The first time I came here to the program, I was forced to come by the justice system 25 years ago. Everyone was nice to me while I was here for just over 2 years. I did not know Jesus, things just did not make sense to me. I had a relative that was here with me that helped me along.
Once I left the program, it didn't take long before I was back to my old lifestyle. I should be dead from everything I had done. I came back to the program again and again. Every time I slipped back to my addictions. People asked why I kept going back to Union Gospel Mission. I believe Jesus was calling me back. Someone had called me a lifer. This really bothered me, but as I thought about it, I realized I am a lifer. Every day the devil reminds me of my addictions and is trying to draw me back. I have to keep thinking about Jesus, He is the answer.

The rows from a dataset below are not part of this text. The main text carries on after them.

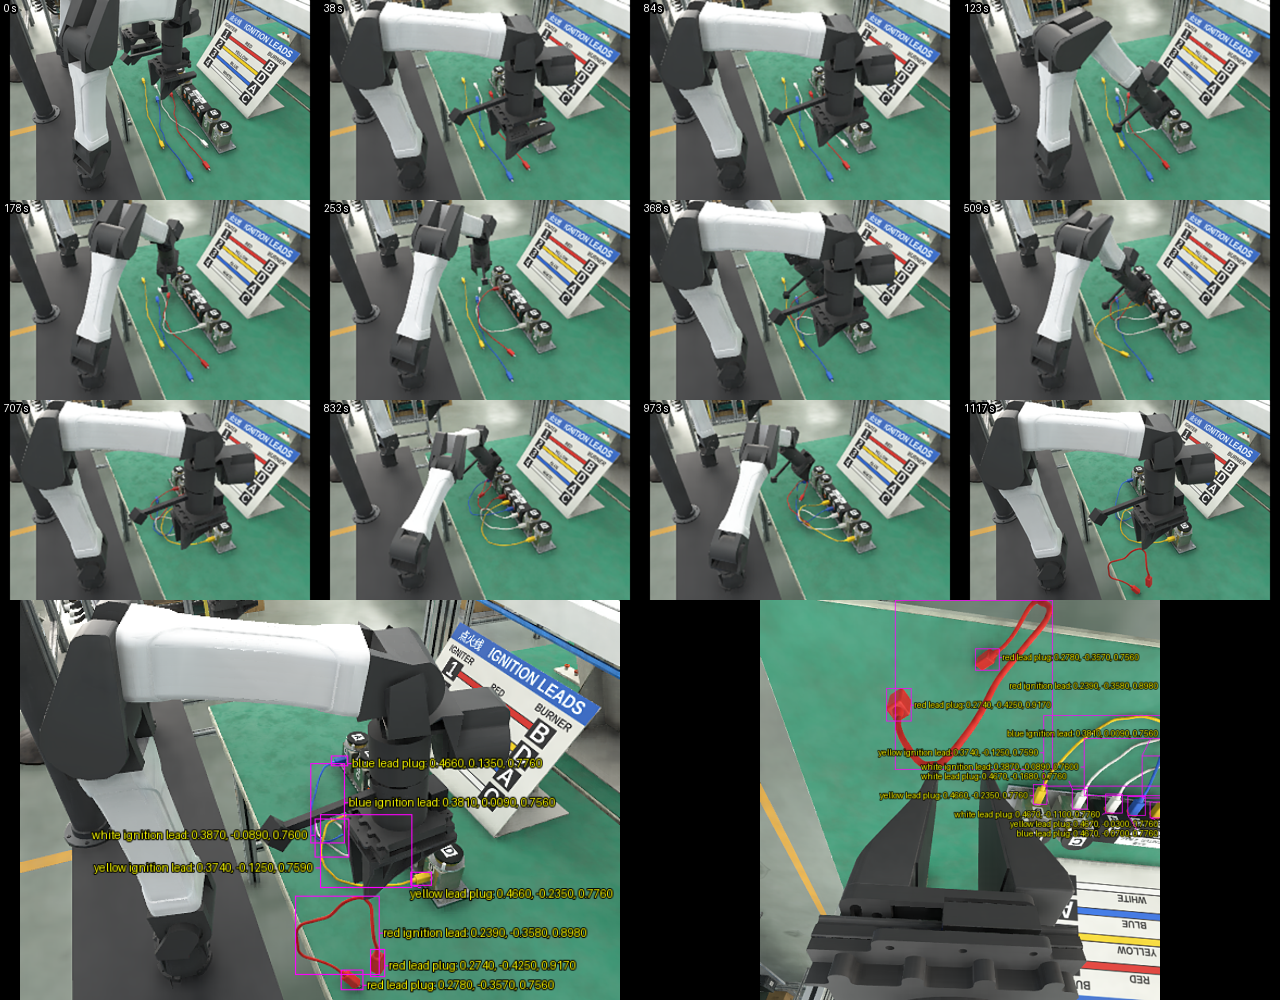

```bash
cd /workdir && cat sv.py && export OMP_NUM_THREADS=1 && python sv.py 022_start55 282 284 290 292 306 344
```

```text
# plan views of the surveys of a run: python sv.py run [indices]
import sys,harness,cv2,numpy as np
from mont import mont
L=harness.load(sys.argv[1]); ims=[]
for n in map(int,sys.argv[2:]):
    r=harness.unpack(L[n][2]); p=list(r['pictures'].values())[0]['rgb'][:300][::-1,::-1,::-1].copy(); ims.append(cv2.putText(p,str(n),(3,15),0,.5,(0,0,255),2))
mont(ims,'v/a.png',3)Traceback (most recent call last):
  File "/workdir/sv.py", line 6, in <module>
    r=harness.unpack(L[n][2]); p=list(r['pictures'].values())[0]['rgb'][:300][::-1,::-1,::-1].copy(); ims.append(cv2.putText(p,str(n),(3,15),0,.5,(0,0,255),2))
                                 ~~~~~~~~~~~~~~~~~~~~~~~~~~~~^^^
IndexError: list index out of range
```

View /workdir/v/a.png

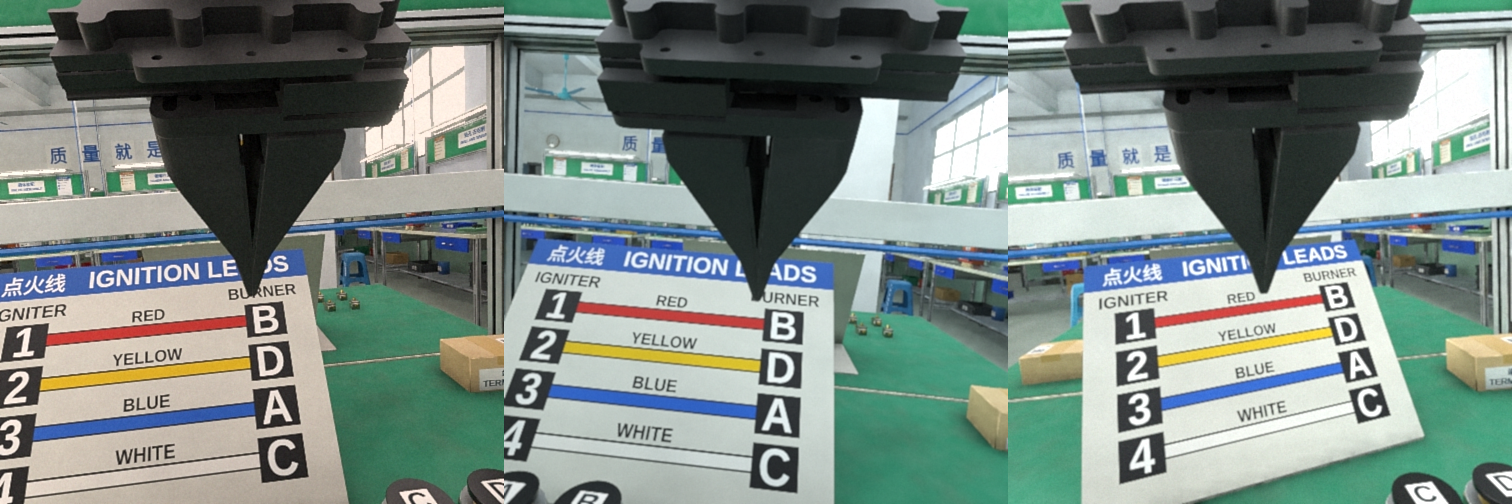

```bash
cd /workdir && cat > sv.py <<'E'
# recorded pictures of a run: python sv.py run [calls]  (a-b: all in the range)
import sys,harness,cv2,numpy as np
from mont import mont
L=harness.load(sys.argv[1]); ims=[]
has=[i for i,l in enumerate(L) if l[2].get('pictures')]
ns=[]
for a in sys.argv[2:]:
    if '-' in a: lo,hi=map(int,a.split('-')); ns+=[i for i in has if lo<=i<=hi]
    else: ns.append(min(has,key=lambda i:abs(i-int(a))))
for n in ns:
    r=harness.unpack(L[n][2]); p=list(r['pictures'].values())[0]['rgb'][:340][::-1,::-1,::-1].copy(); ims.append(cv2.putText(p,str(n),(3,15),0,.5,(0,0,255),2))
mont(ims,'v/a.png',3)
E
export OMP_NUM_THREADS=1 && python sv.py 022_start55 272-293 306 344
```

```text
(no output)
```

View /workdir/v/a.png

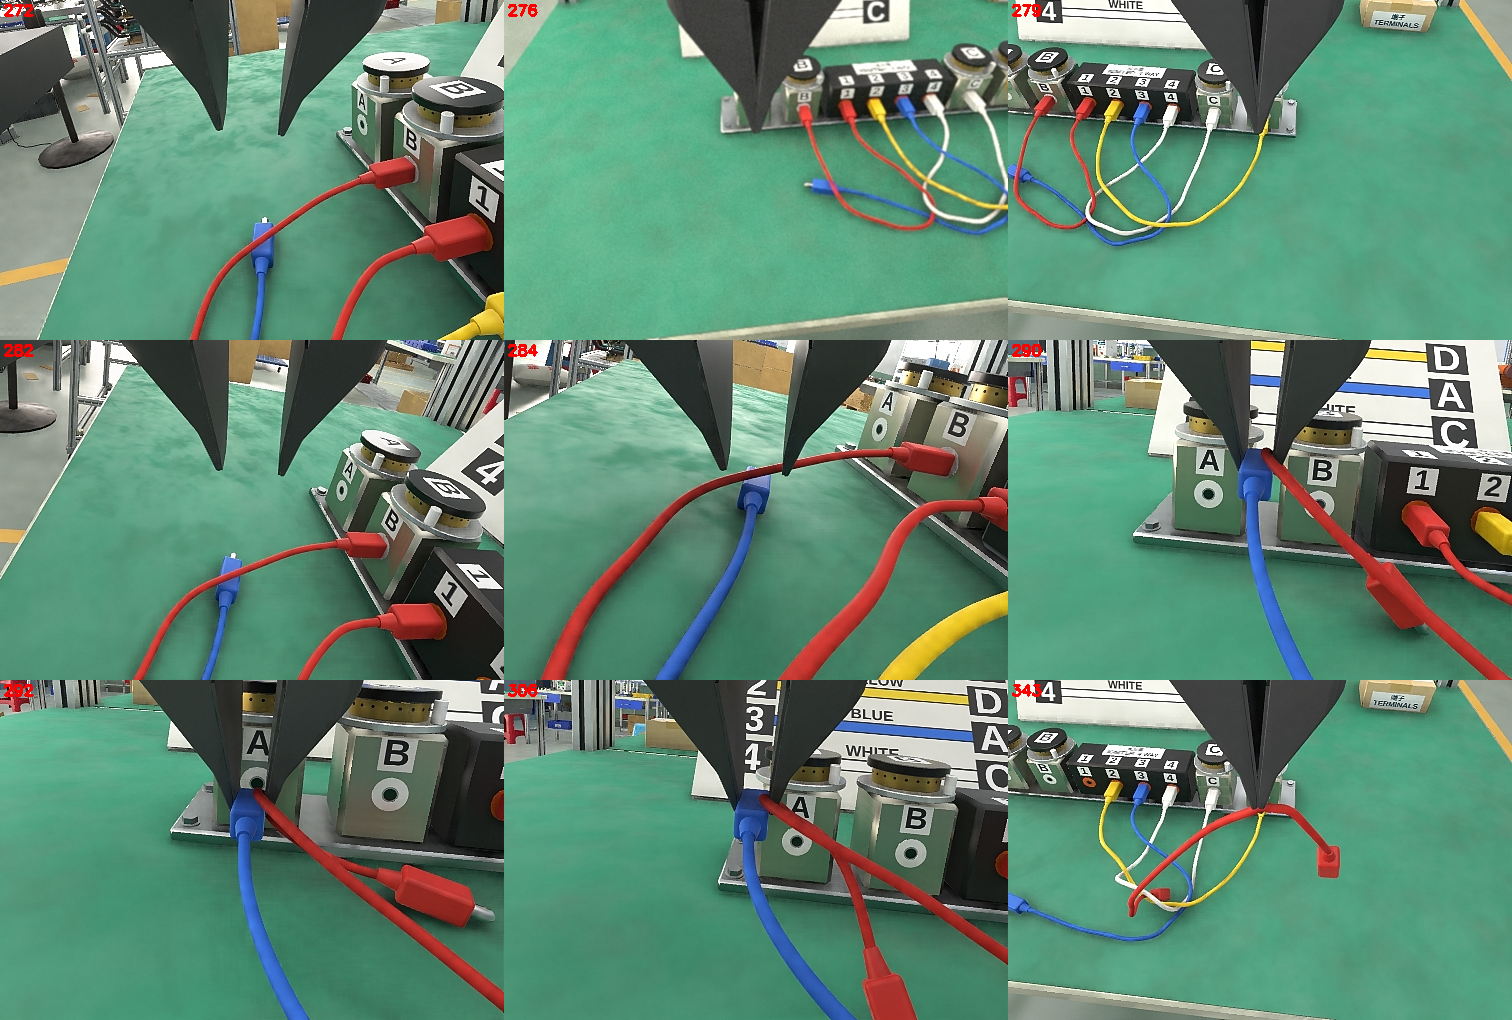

I have to stop trying to fill the hole in my heart with drugs and alcohol and remember Jesus.
He then shared Psalm 63:1-5 which says "
You, God, are my God, earnestly I seek you; I thirst for you, my whole being longs for you, in a dry and parched land where there is no water. 2 I have seen you in the sanctuary and beheld your power and your glory. 3 Because your love is better than life, my lips will glorify you. 4 I will praise you as long as I live, and in your name I will lift up my hands. 5 I will be fully satisfied as with the richest of foods; with singing lips my mouth will praise you."